Вскоре после 11 ноября они окружили наше местечко. Боши. Рано утром, перед самым рассветом. Рассказывают, что они побывали в мэрии, а еще до того люди видели, как они постучали в дверь желтого дома и в мэрию их отвел полицай. Мне повезло, они не зашли в дом, где я снимаю комнату у почтовой барышни. Впрочем, чем я рисковал? Бумаги у меня в порядке… Они увели двадцать молодых людей, один из них, девятнадцати лет, попытался сбежать, и они убили его позади церкви. Самое ужасное, как они забирали кюре, бедного старенького кюре. Рассказывали, что они выбросили его за дверь, били прикладами, он несколько раз падал и повторял: «Отче наш, да святится имя твое, да приидет царствие твое…» Говорят, что полицай был там, когда кюре кинули в фургон, и крикнул: «Прощай, грязный коммунист». Теперь так называют даже кюре… Весь городок кипит от гнева на того типа из желтого дома. Уж я-то не буду огорчен, если с ним стрясется несчастье. Говорят, вернее, мне сказал мясник, что все это из-за того, что недалеко от нас находился лагерь макизаров. Пришлось срочно перебросить его подальше. Предупредил их старик кюре. Доктор должен знать, куда они скрылись. А пока у нас здесь полным-полно шпиков. Ночью по улицам кружат мотоциклы. В отеле для путешественников и в ресторане «Буриийон» появилось много разных чужаков. Некоторых ловили на том, что они подслушивают у дверей. Раньше отовсюду гремело английское радио, теперь его слушают только втихаря. Кто-то послал донос на доктора и его жену. К ним явилось гестапо, но пока что их не забрали, надо думать, для того, чтобы проследить, с кем они встречаются.
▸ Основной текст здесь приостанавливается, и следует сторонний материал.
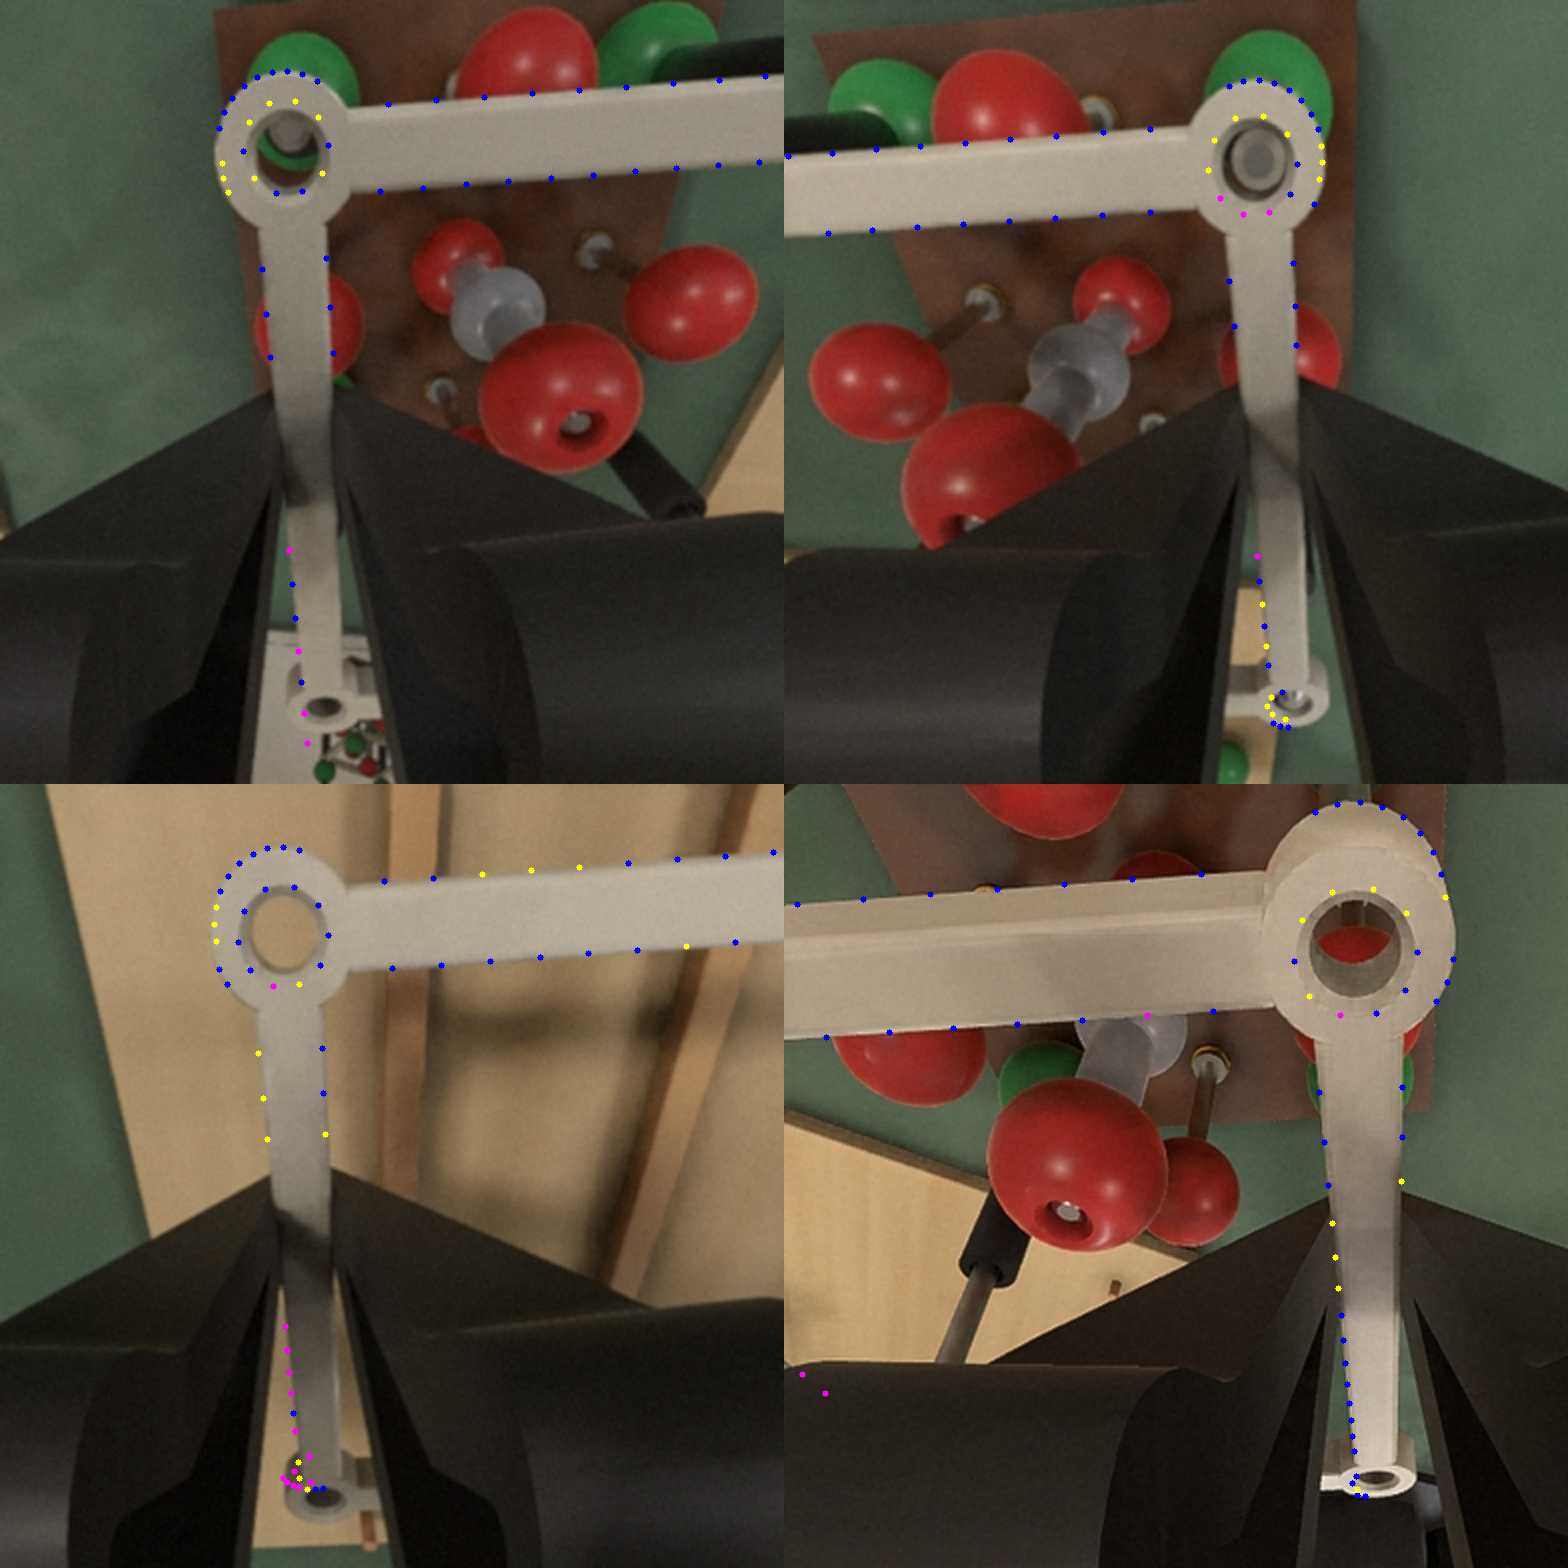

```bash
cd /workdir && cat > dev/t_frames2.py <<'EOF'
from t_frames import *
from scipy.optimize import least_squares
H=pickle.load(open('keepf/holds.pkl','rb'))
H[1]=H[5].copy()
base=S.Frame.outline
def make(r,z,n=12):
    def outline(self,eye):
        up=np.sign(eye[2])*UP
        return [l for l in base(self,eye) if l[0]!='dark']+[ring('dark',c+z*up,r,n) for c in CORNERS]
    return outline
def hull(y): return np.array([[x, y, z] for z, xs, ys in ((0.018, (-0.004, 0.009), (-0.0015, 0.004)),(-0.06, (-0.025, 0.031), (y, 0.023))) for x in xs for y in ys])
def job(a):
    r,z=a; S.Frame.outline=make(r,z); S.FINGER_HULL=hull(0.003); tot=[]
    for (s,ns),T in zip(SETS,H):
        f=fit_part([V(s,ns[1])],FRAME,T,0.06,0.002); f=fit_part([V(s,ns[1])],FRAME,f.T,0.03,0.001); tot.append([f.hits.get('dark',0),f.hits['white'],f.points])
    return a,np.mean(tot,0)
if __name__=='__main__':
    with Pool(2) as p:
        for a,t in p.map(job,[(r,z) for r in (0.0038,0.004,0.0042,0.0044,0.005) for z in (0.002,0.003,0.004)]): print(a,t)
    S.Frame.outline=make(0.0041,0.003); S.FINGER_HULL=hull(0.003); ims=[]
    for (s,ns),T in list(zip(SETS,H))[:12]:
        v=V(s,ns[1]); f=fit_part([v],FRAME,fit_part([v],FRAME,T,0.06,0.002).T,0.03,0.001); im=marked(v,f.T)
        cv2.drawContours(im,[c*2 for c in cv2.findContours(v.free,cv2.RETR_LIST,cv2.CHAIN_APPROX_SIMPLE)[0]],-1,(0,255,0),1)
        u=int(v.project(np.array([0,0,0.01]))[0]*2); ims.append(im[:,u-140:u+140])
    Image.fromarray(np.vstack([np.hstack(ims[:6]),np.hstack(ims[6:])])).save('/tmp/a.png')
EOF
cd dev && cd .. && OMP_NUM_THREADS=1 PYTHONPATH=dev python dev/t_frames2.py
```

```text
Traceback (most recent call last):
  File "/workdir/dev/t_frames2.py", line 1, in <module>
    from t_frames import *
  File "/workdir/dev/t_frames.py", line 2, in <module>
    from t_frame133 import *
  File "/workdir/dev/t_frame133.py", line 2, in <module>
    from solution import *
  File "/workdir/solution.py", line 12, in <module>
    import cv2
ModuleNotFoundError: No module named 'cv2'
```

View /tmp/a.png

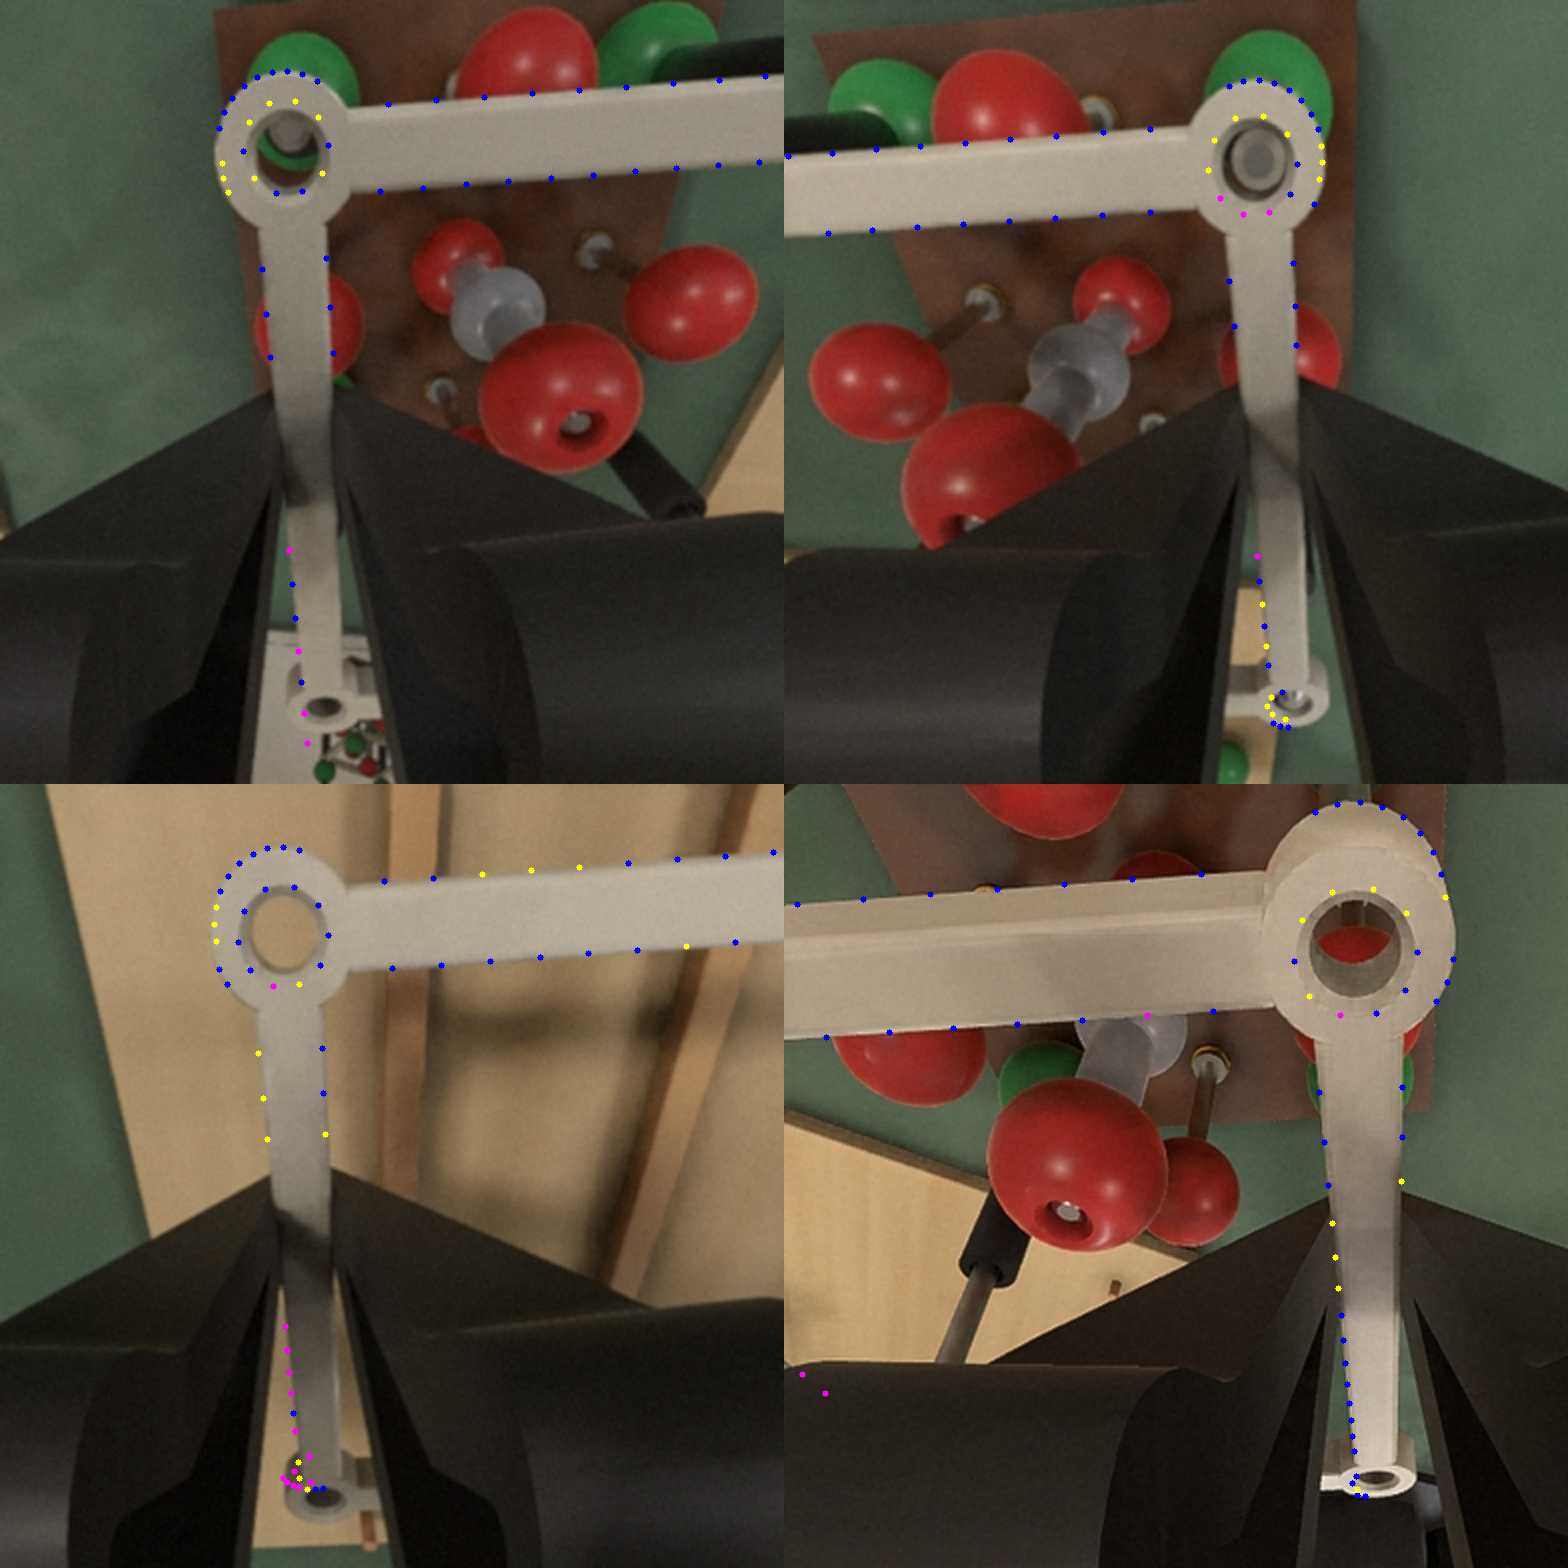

В городе время от времени что-нибудь взрывается: кафе, витрина конторы немецкого управления, бомба в «Синема-паласе»… За неделю три раза была повреждена железная дорога. Глупо, конечно, но мне всякий раз кажется, что все это дело рук Эмиля. Увижу ли я снова Эмиля? А что с его сестрой? Теперь я чуть-чуть постарел и упрекаю себя, что был дураком, мне надо было жениться на Ивонне, она такая стойкая маленькая француженка с красивыми глазами. Мы, может, были бы счастливы с ней… Я, может, вообще ошибался, не понимал смысла жизни. Теперь уже не вернешься назад… Каким же я был эгоистом…
В нашем крае начался террор. Боши патрулируют город. Все ждут налета на лимонадную фабрику. Мужа нашей служанки наметили к высылке в Германию, ее боши имеют наглость называть «пополнением». Он собирается наложить на ногу гипс и достать медицинскую справку… По-моему, он не прав.